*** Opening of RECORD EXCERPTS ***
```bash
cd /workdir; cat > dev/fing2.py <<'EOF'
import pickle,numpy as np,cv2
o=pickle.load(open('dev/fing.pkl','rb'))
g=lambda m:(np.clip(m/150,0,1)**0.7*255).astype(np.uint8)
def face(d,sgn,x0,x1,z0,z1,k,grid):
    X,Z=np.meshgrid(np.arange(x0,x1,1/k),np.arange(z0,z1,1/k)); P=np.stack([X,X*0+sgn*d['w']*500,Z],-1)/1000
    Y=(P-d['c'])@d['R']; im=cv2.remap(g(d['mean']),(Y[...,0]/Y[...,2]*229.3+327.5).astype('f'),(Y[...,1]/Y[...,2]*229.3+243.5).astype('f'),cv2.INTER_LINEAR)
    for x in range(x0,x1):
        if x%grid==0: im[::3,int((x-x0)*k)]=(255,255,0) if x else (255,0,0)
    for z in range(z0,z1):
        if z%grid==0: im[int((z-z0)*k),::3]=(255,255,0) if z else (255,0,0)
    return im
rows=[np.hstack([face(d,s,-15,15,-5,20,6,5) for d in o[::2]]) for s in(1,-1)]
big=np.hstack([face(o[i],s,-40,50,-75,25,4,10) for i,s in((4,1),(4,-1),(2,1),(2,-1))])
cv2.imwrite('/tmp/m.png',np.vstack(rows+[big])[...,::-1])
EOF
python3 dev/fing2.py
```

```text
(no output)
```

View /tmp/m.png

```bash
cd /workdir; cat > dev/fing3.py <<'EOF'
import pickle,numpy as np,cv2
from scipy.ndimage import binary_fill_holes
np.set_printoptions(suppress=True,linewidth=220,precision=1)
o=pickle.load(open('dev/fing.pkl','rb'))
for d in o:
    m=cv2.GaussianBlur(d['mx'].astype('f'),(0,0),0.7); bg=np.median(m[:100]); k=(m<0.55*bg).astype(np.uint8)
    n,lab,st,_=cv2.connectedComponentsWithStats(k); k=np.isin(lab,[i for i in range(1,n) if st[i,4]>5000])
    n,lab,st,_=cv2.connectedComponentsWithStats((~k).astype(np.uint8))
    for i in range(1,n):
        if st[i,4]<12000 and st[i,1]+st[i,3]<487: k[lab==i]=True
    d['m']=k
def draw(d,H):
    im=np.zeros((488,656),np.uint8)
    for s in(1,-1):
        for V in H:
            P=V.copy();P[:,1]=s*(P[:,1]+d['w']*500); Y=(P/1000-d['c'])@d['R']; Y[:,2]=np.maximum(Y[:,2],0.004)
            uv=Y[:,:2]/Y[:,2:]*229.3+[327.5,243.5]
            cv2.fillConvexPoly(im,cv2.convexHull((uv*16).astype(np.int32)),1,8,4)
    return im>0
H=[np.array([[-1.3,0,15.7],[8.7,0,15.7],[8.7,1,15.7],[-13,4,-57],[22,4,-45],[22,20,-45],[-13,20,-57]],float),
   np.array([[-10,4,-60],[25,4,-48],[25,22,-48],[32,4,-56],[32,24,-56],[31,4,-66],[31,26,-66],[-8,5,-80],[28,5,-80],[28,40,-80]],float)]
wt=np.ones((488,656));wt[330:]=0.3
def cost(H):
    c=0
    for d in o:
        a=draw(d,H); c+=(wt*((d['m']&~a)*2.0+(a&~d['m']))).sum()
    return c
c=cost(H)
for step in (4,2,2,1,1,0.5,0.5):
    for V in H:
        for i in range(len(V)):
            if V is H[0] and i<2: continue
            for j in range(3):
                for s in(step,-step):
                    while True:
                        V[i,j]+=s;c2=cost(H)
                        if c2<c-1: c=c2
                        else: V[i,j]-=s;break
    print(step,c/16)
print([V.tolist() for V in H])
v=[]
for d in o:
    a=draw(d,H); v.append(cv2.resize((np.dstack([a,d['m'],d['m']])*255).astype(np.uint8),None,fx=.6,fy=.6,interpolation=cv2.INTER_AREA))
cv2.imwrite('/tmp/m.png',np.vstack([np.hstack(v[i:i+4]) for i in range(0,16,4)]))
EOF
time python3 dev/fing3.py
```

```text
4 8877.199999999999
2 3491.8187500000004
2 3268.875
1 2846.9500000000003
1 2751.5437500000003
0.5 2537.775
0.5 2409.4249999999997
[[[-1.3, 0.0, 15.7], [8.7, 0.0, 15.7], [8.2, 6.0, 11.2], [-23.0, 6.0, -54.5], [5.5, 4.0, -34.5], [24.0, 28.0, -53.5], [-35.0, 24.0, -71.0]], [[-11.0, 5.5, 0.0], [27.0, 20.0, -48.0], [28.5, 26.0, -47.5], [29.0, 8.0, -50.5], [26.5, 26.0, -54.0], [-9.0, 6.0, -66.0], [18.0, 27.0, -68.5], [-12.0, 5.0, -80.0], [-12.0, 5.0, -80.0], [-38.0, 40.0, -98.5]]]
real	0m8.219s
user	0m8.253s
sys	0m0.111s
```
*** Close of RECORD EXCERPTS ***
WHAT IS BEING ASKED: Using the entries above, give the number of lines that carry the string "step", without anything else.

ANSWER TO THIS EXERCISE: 3